Senegal forbereder sig på oversvømmelser

Forfatter billede

Myndigheder og nødhjælpsorganisationer forbereder sig på det, der tegner sig til at blive endnu en oversvømmelse i Senegal. Den årlige regnsæson nærmer sig, og truer med at ødelægge huse og veje. Men er forberedelserne nok?

DAKAR/PIKINE, 7 June 2013 (IRIN) Experts from the African Centre of Meteorological Applications for Development (ACMAD) said that countries in the western Sahel zone will likely experience above-average rainfall between July and September this year, and Senegal could experience flash flooding.
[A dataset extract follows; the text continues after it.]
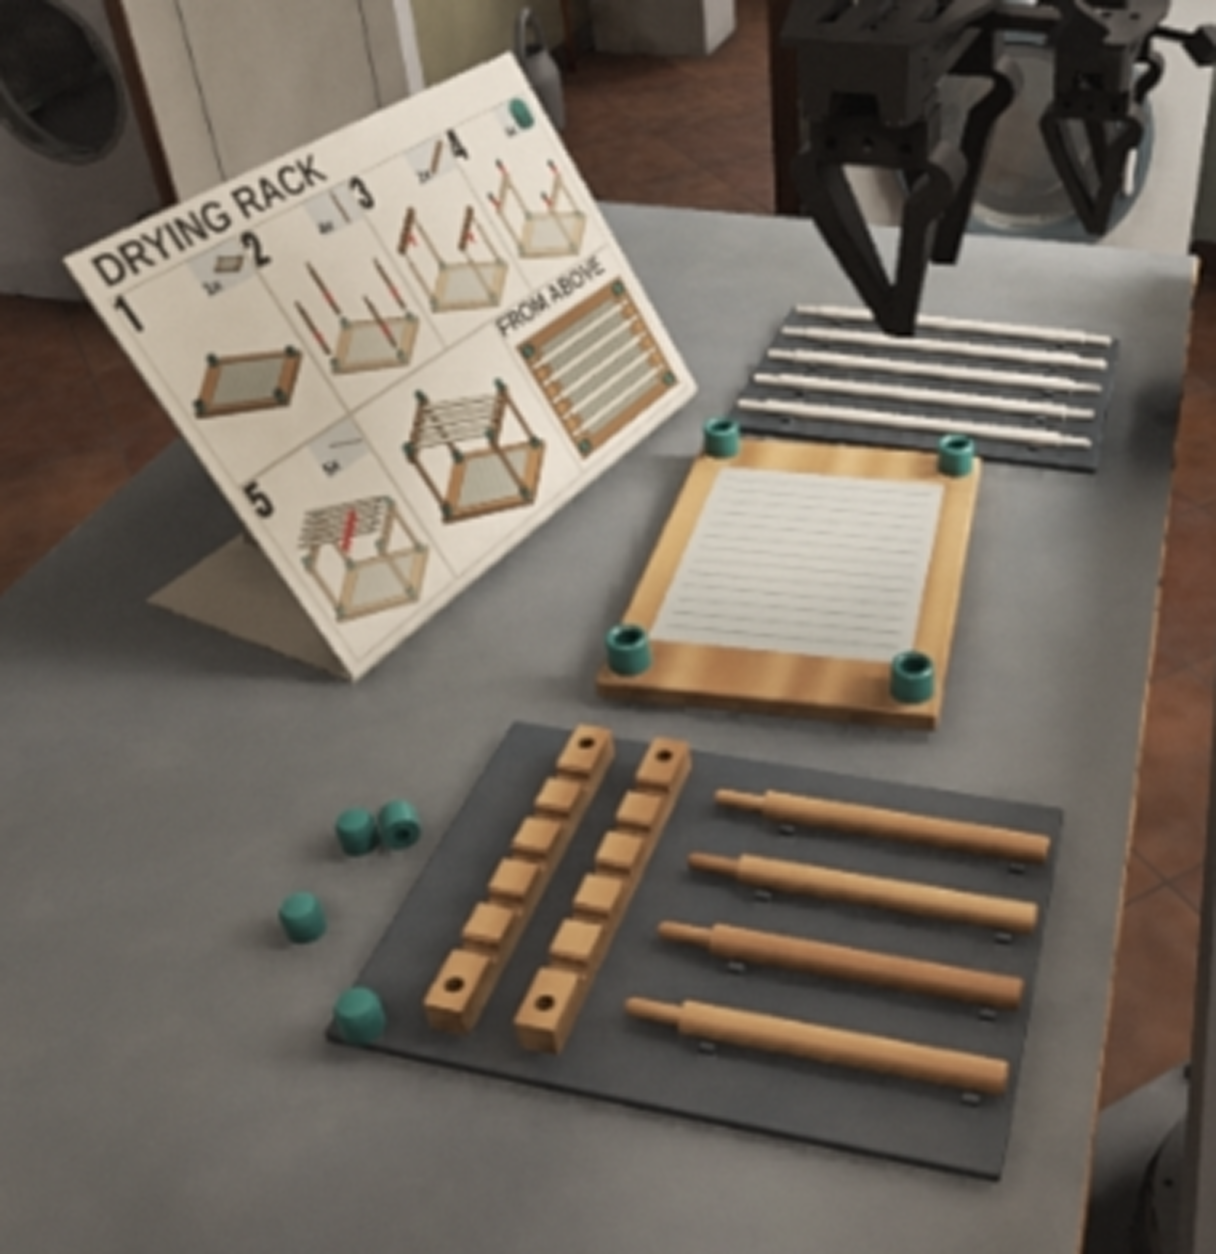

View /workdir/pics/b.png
Many residents of Dakar and its suburbs – particularly the neighbourhoods of Pikine, Guediawaye and Keur Maseur, which are built on low-lying coastal wetlands – are likely to face flooding this year. These neighbourhoods were built up in the 1970s, and their populations have since exploded. High water tables, inadequate drainage systems and over-population mean that even small amounts of rain can flood entire neighbourhoods.

According to Ndeye Diallo, who has a house in Keur Maseur, the homes of many families living there are still flooded from the 2012 rains. “The rains never receded,” she said.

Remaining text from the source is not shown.